Melody would have helped Mary Jane, but she had a flytrap of her own to contend with. It had already snipped at a strap on her left sandal and now was coming in for a second pass. She slammed down her saber. The tip of the blade stabbed the flytrap in the center. When its tail quit thumping, she withdrew her saber with the help of her foot planted on top of the flytrap.
A mordaver in front of Melody stood with his mouth open, no sound emitting. His sword and shield lay at his feet. Two Venus flytraps munched on his hands, blood squirting from his wrists. The mordaver found his voice. He screamed and ran into a Knopf. The demon flipped the mordaver upside down and sucked out his soul (the mordaver wore no chain-mail shorts).
A few meters to the left, Melody saw Omar retreating back to camp. A mordaver—a female Muslim—grabbed him by the shoulders, slapped him, and scolded him for shaming Allah.
Melody quit paying attention to that Eastern exchange. A Venus flytrap crept past her, its minute nose sniffing. She swung her saber like a golf club. The flytrap sailed forty meters. It crashed into a Knopf, rattling inside the demon’s rib cage.

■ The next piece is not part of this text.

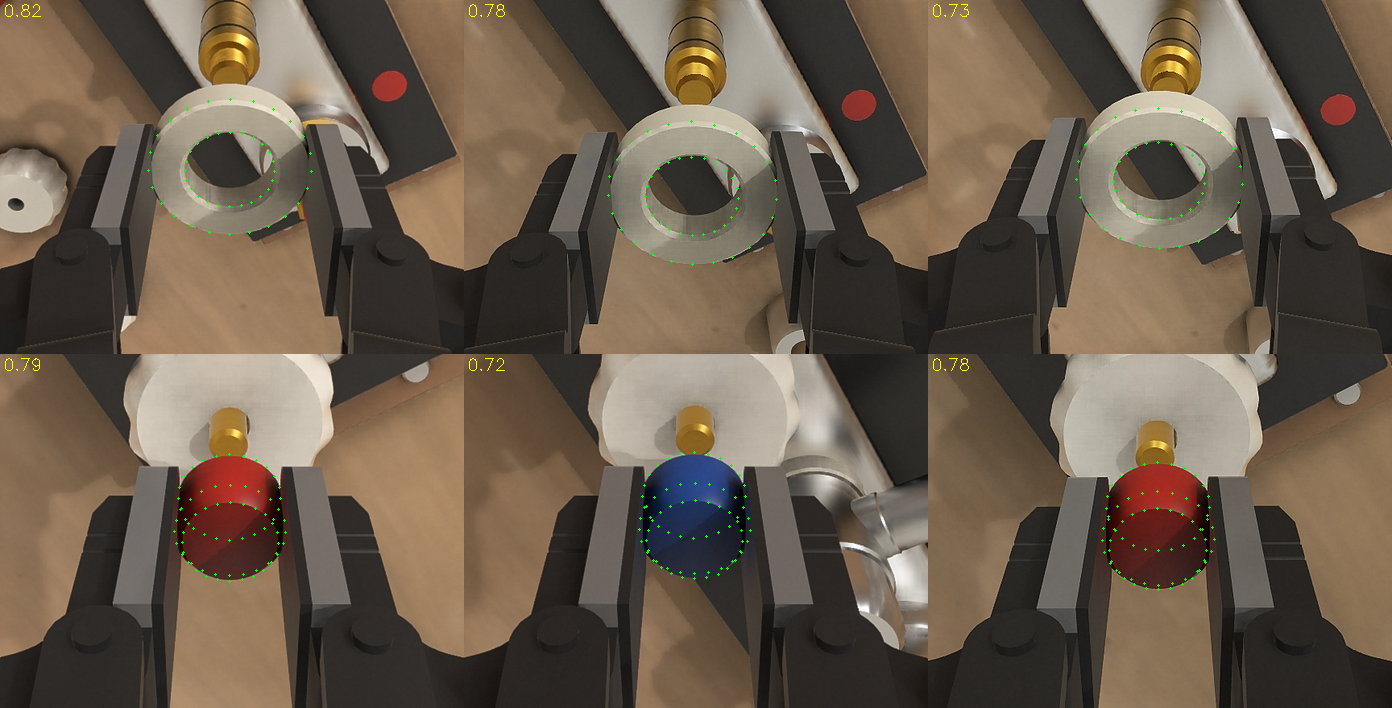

The golf swing caused Melody to lose balance. She bumped into Zack. A Venus flytrap chomped on his machete. He flung it like a fisherman casting a line. The flytrap traveled half the distance of Melody’s flytrap.
Melody and Zack pressed their backs together. Her eyes darted for any oncoming Knopfs or Venus flytraps.
“Whaddya think,” Zack asked, “keep moving for the Nexus or get the fuck outta here?”
Melody didn’t answer. She couldn’t believe what she was seeing.
18
Medusa cursed. Because of the Venus flytraps, the phalanx lost all hope of reforming. Less than fifty mordavers were left standing, the others now property of the Knopfs. As soon as a Knopf sucked out a mordaver’s soul, a Bantam swooped down to pick it up.
Medusa caught sight of Zack and Melody. They were back to back, on guard for any additional attack. Wait, Melody was gawking at something. What was it? The Gorgon followed the Australian’s eye line.
Medusa did a double take. No, it couldn’t be! It was a hallucination. Threnody was playing tricks on her. Or perhaps this war finally gave her a nervous breakdown.
No, none of the above. What she saw was real. A sad truth, one that on a subconscious level that made perfect sense.
Fifty yards ahead, a Bantam and a Knopf conversed with Timor.
Timor’s cyclopean eye fell on Medusa. He dismissed the Bantam and the Knopf with a nod, then marched toward the Gorgon. His black-iron, sickle-shaped talons thudded down. Knopfs stepped out of the way, bowing respectively.
“Tim,” Medusa said, voice shaky. “Why?”
“Why not,” Timor said, blowfish cheeks expanding and contracting, his height of thirteen feet towering over Medusa. “I want to be on the winning side for once. Besides, I’m sick of standing by like a peon servant while Anubis and you prance off to his tent for one of your little trysts.”
Medusa couldn’t believe what she was hearing. Was her lover of two millennia so insecure that he imagined her relationship with Anubis was more than a professional arrangement?